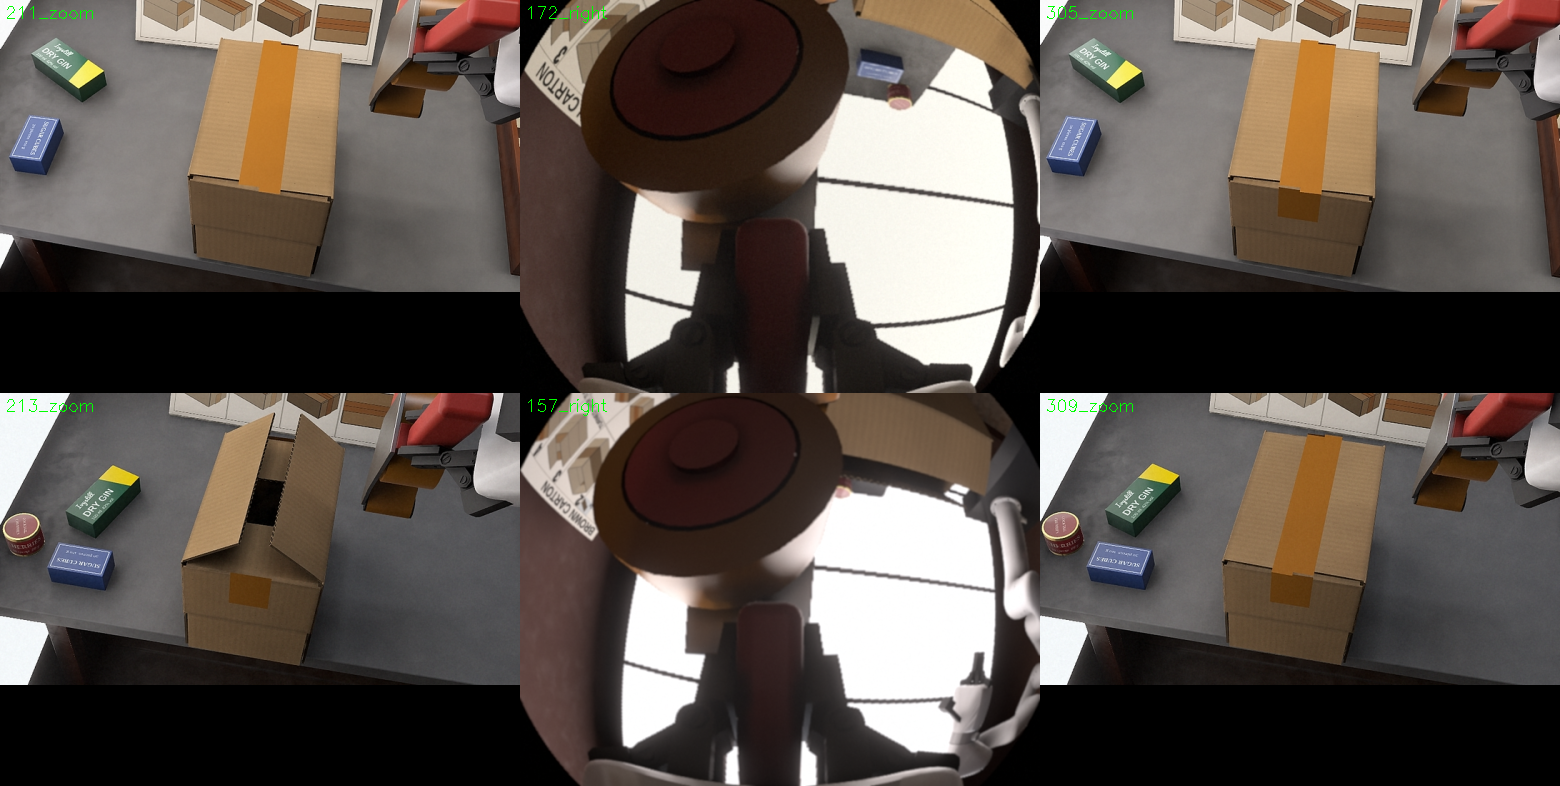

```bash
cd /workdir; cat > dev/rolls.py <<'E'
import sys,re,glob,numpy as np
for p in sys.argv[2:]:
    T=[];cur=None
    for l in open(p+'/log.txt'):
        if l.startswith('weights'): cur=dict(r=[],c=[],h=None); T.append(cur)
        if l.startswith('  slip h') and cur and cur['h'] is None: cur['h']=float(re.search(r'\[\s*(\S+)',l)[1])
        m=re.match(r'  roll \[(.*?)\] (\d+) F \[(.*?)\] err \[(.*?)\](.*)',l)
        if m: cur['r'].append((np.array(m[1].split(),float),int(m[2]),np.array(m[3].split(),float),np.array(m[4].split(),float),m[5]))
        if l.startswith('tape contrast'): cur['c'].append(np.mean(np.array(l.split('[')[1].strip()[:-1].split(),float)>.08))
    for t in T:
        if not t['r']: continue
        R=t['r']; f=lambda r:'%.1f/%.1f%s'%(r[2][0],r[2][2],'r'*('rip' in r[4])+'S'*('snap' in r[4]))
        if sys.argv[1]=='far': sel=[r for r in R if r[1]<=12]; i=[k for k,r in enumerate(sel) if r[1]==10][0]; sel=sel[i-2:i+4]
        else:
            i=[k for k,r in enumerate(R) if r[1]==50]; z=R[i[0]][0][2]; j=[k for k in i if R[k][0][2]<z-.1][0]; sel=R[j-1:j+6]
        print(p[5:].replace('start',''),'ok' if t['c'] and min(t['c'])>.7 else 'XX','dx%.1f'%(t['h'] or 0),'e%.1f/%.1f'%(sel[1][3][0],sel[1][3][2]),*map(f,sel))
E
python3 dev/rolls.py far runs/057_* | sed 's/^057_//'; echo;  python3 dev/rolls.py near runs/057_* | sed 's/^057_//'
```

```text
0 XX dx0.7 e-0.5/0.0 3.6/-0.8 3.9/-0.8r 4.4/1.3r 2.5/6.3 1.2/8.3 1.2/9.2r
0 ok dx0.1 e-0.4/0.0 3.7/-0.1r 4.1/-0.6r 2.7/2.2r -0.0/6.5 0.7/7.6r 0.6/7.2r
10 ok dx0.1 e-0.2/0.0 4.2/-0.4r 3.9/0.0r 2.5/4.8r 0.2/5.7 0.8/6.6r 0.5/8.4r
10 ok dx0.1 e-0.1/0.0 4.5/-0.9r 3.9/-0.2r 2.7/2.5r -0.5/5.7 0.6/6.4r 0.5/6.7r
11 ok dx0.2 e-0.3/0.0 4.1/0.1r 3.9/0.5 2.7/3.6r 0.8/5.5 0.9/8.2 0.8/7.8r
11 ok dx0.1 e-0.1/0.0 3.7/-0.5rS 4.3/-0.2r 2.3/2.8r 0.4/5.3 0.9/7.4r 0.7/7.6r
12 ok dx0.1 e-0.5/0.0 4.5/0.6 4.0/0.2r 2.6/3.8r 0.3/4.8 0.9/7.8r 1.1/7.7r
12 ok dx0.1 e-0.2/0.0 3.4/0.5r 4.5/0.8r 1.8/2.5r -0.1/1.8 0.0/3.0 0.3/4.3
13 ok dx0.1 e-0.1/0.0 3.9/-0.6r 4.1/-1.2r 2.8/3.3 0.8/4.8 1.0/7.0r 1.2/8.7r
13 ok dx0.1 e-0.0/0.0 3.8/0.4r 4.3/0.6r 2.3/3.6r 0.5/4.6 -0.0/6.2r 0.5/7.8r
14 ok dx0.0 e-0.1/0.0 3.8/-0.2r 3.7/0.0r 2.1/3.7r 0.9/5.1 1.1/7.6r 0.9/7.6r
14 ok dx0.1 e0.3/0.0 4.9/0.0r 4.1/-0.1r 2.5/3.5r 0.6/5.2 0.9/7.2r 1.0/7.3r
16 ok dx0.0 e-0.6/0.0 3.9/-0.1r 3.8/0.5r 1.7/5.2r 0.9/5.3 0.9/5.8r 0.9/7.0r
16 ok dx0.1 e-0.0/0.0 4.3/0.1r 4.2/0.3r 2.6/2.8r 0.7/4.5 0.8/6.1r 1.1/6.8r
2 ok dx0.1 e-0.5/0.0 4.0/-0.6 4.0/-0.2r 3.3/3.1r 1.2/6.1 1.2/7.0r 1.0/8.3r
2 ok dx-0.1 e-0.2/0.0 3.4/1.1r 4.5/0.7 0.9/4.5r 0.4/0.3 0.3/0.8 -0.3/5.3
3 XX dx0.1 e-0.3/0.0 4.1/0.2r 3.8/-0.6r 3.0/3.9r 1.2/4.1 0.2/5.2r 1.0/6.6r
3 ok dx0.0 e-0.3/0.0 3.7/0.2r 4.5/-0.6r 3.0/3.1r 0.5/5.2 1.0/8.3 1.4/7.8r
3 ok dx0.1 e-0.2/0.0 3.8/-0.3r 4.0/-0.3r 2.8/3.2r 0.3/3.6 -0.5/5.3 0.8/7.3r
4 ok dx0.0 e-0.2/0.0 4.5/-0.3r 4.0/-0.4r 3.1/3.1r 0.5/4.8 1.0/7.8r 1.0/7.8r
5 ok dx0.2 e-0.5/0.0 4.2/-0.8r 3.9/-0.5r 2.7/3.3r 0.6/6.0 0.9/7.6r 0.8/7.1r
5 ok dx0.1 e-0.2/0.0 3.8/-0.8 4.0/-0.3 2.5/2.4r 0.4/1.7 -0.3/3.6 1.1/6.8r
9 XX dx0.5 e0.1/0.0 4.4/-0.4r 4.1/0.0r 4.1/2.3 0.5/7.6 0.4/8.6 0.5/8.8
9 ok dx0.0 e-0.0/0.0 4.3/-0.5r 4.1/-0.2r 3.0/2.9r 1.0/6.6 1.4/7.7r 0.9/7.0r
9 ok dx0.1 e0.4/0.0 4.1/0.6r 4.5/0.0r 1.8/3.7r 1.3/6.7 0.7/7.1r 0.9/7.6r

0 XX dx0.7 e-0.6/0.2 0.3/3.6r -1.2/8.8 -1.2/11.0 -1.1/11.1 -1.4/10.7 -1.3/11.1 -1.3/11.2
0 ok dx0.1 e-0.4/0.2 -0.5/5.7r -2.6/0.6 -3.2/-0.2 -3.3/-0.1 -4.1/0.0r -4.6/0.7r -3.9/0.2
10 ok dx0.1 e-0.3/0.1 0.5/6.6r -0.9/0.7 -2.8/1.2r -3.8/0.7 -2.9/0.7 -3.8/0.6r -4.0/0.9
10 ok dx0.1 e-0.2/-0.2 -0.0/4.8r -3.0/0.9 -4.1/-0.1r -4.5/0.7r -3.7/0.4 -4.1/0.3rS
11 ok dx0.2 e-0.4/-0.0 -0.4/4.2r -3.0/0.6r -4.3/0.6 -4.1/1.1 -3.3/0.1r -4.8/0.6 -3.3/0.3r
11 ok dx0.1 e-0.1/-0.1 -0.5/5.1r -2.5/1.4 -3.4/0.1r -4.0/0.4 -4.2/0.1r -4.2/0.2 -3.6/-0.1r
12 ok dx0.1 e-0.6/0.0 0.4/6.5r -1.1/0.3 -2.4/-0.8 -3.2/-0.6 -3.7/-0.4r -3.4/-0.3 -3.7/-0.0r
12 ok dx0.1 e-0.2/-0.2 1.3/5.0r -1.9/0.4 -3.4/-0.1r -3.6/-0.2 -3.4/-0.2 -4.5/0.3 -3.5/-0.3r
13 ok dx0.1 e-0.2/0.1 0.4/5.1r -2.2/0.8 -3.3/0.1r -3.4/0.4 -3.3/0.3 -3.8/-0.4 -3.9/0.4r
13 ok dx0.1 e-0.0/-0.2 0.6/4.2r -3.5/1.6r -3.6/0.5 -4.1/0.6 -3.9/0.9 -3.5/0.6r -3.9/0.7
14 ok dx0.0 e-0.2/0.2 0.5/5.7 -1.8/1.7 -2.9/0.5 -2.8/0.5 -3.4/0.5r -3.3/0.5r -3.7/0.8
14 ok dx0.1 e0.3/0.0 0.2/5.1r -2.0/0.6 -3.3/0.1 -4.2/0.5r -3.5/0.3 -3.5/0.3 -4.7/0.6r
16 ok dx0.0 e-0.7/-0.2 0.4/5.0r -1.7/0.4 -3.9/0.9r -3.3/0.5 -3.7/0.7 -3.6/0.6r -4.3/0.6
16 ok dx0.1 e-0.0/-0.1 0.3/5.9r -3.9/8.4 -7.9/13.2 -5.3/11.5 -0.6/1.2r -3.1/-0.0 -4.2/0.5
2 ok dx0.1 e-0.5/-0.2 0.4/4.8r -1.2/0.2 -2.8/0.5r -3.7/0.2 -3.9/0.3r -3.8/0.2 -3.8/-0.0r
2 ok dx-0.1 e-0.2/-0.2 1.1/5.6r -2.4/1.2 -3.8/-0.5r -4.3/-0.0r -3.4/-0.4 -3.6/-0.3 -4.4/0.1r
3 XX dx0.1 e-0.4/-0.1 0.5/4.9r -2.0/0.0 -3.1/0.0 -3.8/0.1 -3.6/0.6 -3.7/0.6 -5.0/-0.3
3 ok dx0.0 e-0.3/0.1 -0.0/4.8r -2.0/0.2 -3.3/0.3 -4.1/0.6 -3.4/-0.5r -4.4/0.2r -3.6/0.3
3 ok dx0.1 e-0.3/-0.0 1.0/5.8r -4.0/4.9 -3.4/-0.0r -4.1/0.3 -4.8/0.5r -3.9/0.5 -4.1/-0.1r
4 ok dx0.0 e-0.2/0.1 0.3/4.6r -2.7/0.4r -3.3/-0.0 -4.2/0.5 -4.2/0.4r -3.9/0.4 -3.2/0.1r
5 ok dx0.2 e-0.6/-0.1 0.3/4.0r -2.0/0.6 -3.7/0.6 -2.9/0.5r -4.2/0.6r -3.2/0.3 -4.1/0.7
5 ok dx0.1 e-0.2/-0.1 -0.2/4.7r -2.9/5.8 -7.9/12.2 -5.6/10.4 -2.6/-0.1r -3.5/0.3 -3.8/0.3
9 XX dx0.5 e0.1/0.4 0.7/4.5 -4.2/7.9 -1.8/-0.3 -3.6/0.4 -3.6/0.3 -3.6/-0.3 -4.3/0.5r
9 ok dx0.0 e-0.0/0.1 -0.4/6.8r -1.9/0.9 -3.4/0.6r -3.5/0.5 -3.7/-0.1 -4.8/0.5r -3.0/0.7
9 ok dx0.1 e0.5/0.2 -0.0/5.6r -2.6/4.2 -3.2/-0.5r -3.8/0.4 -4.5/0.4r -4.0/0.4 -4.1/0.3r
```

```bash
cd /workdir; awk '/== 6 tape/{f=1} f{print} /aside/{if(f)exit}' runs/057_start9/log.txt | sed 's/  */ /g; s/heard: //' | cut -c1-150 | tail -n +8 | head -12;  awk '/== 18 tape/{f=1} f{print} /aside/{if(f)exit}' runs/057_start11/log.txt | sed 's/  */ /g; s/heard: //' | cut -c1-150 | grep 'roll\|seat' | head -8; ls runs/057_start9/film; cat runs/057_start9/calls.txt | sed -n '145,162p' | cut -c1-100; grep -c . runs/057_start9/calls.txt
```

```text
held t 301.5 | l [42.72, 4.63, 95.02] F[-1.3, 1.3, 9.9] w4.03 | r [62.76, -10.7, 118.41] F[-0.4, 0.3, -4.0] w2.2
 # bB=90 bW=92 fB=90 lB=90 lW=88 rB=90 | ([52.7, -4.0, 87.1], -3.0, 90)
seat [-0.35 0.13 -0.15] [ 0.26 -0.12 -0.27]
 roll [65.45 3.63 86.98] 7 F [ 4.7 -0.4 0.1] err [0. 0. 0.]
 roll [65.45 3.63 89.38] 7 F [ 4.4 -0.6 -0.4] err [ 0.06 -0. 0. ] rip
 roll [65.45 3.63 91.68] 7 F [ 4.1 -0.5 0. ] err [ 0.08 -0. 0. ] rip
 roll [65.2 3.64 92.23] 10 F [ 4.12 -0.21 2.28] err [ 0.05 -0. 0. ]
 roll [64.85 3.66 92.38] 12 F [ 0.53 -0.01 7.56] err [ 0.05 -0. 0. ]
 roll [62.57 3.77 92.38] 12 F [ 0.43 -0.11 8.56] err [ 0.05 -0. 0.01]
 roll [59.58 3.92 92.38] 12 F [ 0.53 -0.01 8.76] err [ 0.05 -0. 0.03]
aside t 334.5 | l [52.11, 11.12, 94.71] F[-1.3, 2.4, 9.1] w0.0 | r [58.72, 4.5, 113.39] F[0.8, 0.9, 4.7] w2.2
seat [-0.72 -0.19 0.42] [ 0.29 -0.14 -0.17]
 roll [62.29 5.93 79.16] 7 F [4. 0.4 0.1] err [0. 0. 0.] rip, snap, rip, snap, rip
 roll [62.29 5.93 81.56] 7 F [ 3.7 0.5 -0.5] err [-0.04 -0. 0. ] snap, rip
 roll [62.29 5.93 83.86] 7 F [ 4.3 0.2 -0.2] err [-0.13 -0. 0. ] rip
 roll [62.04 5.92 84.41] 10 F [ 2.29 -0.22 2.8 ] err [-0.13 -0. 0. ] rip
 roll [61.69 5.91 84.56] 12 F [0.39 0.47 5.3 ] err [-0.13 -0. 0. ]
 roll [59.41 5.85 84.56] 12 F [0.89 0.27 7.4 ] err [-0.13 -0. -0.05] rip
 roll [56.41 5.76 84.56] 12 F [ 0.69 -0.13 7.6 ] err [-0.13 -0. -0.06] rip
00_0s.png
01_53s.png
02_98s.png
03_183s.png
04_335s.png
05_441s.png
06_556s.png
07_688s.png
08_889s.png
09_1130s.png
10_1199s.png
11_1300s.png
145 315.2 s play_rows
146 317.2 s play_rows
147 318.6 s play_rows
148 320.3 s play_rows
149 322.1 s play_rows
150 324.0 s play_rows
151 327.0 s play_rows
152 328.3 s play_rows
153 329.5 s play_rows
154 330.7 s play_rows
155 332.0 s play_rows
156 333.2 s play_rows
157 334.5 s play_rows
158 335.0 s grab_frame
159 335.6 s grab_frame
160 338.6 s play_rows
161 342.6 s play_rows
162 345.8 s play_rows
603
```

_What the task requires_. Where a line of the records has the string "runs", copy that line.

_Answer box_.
python3 dev/rolls.py far runs/057_* | sed 's/^057_//'; echo;  python3 dev/rolls.py near runs/057_* | sed 's/^057_//'
cd /workdir; awk '/== 6 tape/{f=1} f{print} /aside/{if(f)exit}' runs/057_start9/log.txt | sed 's/  */ /g; s/heard: //' | cut -c1-150 | tail -n +8 | head -12;  awk '/== 18 tape/{f=1} f{print} /aside/{if(f)exit}' runs/057_start11/log.txt | sed 's/  */ /g; s/heard: //' | cut -c1-150 | grep 'roll\|seat' | head -8; ls runs/057_start9/film; cat runs/057_start9/calls.txt | sed -n '145,162p' | cut -c1-100; grep -c . runs/057_start9/calls.txt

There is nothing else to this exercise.